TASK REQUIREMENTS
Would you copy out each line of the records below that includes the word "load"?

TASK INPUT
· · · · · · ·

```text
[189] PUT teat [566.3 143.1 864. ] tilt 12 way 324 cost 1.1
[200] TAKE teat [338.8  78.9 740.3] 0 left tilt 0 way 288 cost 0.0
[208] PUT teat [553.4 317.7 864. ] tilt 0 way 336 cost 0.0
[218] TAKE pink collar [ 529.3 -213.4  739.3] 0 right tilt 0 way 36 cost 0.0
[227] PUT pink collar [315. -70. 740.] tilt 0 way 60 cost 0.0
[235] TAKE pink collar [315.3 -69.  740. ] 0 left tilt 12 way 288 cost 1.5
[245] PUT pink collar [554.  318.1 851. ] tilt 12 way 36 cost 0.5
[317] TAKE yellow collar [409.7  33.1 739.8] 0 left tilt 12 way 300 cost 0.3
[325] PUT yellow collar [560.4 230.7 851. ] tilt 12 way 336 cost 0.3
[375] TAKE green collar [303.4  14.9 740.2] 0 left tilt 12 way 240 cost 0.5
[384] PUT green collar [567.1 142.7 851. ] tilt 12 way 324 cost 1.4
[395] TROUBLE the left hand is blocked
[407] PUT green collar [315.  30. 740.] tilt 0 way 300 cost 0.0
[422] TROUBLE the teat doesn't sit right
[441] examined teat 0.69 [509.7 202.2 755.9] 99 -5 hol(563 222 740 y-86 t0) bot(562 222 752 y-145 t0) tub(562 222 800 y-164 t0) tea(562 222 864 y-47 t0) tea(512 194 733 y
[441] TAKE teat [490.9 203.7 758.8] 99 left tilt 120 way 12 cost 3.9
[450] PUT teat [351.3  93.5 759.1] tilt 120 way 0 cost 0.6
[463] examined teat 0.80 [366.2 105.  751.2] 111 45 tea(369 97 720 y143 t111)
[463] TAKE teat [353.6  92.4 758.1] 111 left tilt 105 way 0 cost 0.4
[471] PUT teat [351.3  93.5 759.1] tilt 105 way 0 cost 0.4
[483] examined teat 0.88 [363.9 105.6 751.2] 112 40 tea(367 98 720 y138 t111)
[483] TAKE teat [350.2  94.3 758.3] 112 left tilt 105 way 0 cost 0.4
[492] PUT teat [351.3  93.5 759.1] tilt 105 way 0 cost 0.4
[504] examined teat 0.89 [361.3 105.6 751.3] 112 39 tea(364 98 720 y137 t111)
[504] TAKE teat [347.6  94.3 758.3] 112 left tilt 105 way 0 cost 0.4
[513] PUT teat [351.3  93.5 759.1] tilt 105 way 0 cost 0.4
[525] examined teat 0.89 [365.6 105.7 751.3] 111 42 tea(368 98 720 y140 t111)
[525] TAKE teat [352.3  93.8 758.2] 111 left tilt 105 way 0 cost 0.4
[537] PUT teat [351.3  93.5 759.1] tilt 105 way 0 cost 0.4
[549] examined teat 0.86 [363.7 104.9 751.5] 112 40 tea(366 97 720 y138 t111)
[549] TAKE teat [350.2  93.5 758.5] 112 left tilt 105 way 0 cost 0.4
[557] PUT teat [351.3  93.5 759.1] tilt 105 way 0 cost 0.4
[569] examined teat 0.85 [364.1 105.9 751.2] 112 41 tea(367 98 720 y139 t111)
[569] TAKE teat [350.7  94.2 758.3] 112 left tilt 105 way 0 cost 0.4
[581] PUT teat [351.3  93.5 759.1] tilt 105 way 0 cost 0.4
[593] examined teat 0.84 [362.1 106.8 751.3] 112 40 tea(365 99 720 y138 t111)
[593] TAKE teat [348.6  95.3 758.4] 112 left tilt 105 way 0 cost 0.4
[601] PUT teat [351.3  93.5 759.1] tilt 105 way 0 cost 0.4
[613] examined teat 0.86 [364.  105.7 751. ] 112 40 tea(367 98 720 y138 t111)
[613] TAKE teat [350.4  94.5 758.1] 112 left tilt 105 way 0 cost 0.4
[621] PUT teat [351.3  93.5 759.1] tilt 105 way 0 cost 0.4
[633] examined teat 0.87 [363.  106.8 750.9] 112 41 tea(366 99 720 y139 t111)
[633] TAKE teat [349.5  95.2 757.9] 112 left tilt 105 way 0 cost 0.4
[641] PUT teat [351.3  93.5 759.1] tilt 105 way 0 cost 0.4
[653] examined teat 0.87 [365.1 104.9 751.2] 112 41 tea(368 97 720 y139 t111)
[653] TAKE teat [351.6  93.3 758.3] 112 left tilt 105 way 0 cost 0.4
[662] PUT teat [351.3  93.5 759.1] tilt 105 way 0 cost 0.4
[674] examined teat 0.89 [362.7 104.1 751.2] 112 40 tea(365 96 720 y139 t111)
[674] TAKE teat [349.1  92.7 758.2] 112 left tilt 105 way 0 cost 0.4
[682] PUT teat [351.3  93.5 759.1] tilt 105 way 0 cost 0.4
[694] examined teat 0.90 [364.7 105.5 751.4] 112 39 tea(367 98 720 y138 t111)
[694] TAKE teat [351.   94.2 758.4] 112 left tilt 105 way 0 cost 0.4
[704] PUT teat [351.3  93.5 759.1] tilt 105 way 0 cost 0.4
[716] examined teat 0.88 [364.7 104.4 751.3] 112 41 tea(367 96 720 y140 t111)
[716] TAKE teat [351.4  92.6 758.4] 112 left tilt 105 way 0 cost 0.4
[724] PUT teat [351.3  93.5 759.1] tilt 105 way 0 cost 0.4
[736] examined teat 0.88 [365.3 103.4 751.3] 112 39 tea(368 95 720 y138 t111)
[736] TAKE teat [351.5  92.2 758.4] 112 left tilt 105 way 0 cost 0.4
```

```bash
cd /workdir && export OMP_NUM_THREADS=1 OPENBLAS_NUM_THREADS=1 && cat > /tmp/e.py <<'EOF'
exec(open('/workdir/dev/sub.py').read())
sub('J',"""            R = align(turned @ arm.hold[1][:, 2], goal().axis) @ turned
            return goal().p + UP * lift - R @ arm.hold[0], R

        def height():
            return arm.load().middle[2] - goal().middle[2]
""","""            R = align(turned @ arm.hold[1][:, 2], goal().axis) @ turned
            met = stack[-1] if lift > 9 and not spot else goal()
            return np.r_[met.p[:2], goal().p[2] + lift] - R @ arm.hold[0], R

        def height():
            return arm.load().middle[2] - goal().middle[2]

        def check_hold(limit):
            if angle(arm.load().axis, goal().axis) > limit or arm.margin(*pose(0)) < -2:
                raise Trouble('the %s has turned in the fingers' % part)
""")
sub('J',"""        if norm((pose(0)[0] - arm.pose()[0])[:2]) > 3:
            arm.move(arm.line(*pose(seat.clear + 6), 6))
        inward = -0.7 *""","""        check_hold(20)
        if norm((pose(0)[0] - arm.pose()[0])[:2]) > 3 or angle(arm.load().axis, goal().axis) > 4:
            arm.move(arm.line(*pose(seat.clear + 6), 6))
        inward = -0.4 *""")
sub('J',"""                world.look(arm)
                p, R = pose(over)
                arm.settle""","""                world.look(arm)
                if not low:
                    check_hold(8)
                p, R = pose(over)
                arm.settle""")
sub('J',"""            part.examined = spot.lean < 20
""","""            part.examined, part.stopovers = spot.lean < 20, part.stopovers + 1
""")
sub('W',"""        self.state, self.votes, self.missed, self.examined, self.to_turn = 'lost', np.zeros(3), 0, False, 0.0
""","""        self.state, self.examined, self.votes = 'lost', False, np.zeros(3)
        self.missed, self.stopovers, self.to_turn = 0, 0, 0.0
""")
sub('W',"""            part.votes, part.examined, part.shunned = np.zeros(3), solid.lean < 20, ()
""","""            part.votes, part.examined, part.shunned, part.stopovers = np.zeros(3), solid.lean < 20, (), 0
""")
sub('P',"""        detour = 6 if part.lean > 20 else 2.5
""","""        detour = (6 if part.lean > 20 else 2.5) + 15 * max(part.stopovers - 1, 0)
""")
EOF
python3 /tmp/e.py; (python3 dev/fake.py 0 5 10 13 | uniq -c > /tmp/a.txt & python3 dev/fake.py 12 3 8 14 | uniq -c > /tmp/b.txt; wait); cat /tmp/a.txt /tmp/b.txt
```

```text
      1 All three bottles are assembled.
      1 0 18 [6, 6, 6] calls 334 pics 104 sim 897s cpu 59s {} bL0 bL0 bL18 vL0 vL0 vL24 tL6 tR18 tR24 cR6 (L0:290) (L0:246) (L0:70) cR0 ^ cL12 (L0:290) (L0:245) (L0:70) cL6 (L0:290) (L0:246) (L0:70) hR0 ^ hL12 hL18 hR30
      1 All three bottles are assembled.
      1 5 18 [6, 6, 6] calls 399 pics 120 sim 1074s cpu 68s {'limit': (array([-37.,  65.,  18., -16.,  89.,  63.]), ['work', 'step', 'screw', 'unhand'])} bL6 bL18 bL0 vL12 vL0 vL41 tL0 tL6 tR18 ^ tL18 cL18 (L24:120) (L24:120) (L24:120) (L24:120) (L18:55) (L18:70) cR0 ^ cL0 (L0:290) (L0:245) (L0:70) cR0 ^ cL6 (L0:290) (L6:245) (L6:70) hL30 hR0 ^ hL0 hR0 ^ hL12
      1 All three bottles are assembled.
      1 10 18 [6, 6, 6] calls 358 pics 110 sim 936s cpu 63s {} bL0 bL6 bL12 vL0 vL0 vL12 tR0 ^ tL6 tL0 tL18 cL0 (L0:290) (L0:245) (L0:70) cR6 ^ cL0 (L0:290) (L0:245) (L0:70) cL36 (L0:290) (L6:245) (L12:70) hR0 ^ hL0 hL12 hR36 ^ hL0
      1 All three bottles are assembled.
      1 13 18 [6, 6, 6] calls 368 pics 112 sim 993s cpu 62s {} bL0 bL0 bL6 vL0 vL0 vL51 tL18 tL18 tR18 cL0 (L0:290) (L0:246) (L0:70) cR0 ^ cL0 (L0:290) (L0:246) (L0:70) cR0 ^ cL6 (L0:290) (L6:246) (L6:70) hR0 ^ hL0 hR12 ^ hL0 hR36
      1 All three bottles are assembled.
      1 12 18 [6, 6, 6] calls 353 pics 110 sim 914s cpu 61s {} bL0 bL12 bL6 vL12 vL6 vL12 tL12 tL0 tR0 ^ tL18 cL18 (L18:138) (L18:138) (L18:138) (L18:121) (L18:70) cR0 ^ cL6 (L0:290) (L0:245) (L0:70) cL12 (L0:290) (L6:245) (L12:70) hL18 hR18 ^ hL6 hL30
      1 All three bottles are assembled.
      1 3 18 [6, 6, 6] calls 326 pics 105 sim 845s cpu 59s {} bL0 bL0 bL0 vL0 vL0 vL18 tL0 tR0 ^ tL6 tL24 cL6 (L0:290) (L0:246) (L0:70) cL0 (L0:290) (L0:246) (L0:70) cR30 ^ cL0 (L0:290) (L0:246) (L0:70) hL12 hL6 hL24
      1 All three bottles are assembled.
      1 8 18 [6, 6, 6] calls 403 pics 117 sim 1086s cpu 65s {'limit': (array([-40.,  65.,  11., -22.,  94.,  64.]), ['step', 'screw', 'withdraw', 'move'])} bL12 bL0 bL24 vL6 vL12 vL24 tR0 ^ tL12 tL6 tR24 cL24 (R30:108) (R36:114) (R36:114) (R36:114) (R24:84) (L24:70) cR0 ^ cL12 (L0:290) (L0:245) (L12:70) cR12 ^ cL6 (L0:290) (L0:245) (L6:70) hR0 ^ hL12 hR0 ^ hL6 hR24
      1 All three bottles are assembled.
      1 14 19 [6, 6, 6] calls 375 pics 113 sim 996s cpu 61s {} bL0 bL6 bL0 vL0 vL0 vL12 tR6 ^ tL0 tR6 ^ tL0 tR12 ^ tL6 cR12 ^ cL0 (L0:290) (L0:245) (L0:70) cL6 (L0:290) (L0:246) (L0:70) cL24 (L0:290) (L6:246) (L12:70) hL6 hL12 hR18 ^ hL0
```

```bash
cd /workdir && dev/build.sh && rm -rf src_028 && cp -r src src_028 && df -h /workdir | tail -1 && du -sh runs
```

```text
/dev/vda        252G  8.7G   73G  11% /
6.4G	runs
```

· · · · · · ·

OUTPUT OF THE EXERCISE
            return arm.load().middle[2] - goal().middle[2]
            return arm.load().middle[2] - goal().middle[2]
            if angle(arm.load().axis, goal().axis) > limit or arm.margin(*pose(0)) < -2:
        if norm((pose(0)[0] - arm.pose()[0])[:2]) > 3 or angle(arm.load().axis, goal().axis) > 4:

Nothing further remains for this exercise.